Алина.
– Детка, у меня одна сцена на один вечер. У тебя одна голова на одно утро. Есть что-то общее, есть что-то разное. Не будем сравнивать. Но если ты считаешь, что книга для меня, пусть и дневниковая, может быть написана в принципе, почему бы тебе именно ее и не написать для всеобщего обозрения. И никакого профессора! – Анна взмахнула руками, как крыльями. Что-то неуверенное, даже фальшивое, очень фальшивое, было в этом изящном жесте знаменитой балерины.
– Потому что у меня с ним, – ответила Алина подруге, – нерасторжимый контракт. Юридический документ огромной вымогательной силы. Я даже умереть не могу. И с ним я познакомилась по твоей рекомендации. И в его тирании есть свой смысл. И я верю, что он прекрасный знаток своего дела, корректирующего наши дела. Он сказал немало здравых вещей. И я хочу сделать то, что он приказывает! Ведь я вправду безумно боюсь сочинять. Но хочу. Надо. Его измывательства хоть как-то заставляют меня шевелиться.
– Ух разгорелась! – Анна расслабилась, увидев внезапный яростный свет в глазах Алины. – Пиши. Прочту. И все-таки интересно: почему все зашло так далеко?..
Пришла девушка в вышитом фартуке и убрала со стола, одобрительно осмотрев сомий скелет.
– Потому что я не люблю, когда меня убивают, – сказала Алина.
– Ты опять про сердечную разруху? – застонала Анна.
– Нет. Я про уголовное преступление.
– Какое? – чрезвычайно удивилась хрупкая, тонкая, внезапно куда-то улетевшая балерина. – Ведь милиция не нашла никого!
– А вот об этом я тебе и напишу, – решилась Алина. – Про то, как меня пытался уничтожить один хороший человек, известный тебе хорошо, но, если разобраться, лишь понаслышке. Тот, который был когда-то повелителем…
– Алинушка, но ведь это не твое амплуа. Ты не детективщица. Ты у нас, как раньше изъяснялись, инженер человеческих душ. И туш. Тебе чужды обиды, претензии, ты ведь не дура малолетняя. И любовь еще быть может…
– Не может.
– Люби Всевышнего. Я же сказала: ты уцелела. Ведь это кому-то было нужно… наверное. Что ж ты все время путаешь грешное с праведным! В чем проблема-то?

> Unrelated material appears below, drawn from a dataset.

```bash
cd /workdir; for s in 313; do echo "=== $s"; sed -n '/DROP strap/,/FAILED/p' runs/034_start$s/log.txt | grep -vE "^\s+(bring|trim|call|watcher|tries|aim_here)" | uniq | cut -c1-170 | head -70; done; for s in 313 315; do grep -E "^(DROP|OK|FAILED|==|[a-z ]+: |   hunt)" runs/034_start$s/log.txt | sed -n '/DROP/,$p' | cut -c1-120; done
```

– Ну, уж никак не в муках творчества. И не в дефиците фантазии. Наверное, две ответственности подогревают одна другую: моя перед Богом, моя же – перед собой. Я знаю, что там слышат каждое слово, особенно письменное. Исполняются все желания. Воплощаются все сюжеты. А уж в такие времена, как наши, между тысячелетиями, вообще порочно думать, что ты – творческая единица… Профессор понимает, что страх мой – настоящий страх Божий. И деваться мне некуда. А все-таки так хочется иногда схалтурить и написать что-нибудь разудалое, в моем прежнем стиле, прикинувшись ветошью, дескать, так уж написалось… Но – к профессору определила меня именно ты. Это ведь тоже нужно было кому-то. Наверное!
– Ладно. Извини. Делай как знаешь… Ты ко мне на свадьбу придешь?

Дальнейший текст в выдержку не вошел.